Memoria e Futuro
Il come delle cose
In questi giorni pieni di politica internazionale, si coglie ancora di più l’inconsistenza della classe politica italiana, costretta suo malgrado a parlare di cose più grandi di lei e, per questo, capace ancora di più di fare risuonare l’inconsistenza delle sue parole. Ministri, leader, semplici parlamentari sono prodighi di consigli a leader mondiali impegnati in guerre di vario genere e tipo, dando l’impressione di quei tizi che al mattino incrociamo nei bar di quartiere, sempre pronti alla soluzione perfetta. Per gli altri.
Ma in realtà, anche in queste occasioni, si fa largo una caratteristica dominante della comunicazione politica italiana, ovvero la dichiarazione stentorea senza contenuti. Da Tajani a Conte a Shlein è tutto un esprimere pareri in libertà, consistenti come panna montata. Più che politici, editorialisti in libertà.

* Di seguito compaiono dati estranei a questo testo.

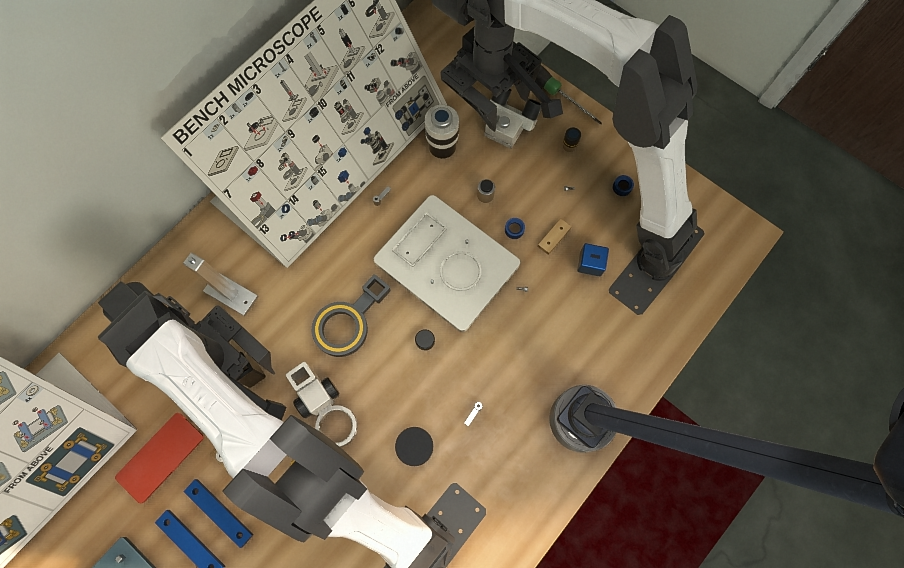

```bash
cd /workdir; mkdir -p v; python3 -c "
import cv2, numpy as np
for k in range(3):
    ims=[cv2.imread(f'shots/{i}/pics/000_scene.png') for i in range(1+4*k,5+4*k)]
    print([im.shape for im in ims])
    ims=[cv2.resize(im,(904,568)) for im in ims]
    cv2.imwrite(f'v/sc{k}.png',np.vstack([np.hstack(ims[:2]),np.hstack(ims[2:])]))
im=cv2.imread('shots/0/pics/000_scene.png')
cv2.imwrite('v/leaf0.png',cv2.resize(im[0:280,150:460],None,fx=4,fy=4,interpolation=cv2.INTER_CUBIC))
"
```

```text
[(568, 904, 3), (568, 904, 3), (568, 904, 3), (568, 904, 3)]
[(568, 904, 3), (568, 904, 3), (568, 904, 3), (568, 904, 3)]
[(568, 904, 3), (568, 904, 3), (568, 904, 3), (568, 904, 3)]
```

Mentre in realtà il ruolo chiederebbe qualche responsabilità in più. E non solo in campo internazionale.
In effetti a pensarci bene, in Italia, la politica da sempre ha perfezionato un magico trucco: far sparire il “come” dalle sue promesse. È un’arte raffinata, portata a buon fine grazie alla benevolenza della classe giornalistica largamente intesa.
Si riempiono programmi e discorsi di parole solenni — libertà, rivoluzione, rinascita — che brillano come fuochi d’artificio, salvo svanire al primo tentativo di realizzarle. Un gioco di prestigio dove il concreto è il coniglio che non esce mai dal cappello. Un’arte che, fondata nella cosiddetta Prima Repubblica (dove i partiti “ideologici” primeggiavano nei consensi), è stata perpetuata anche nell’ultimo trentennio, con effetti a volte comici, speriamo involontari.
Prendiamo gli slogan dei leader: “Campo largo”, “Accelerazione”, “Premierato forte”. Suonano bene, vero? Peccato che nessuno venga invitato a spiegare come allargare quel campo senza far litigare i giocatori, o come accelerare un Paese che procede col freno a mano tirato per colpa di una burocrazia kafkiana. Persino il PNRR, la grande occasione europea, è diventato un festival di rinvii: tutti a declamare “modernizzazione”, ma quando si tratta di assumere tecnici, snellire gli appalti o formare personale, il “come” viene gentilmente delegato a fantomatici esperti anonimi.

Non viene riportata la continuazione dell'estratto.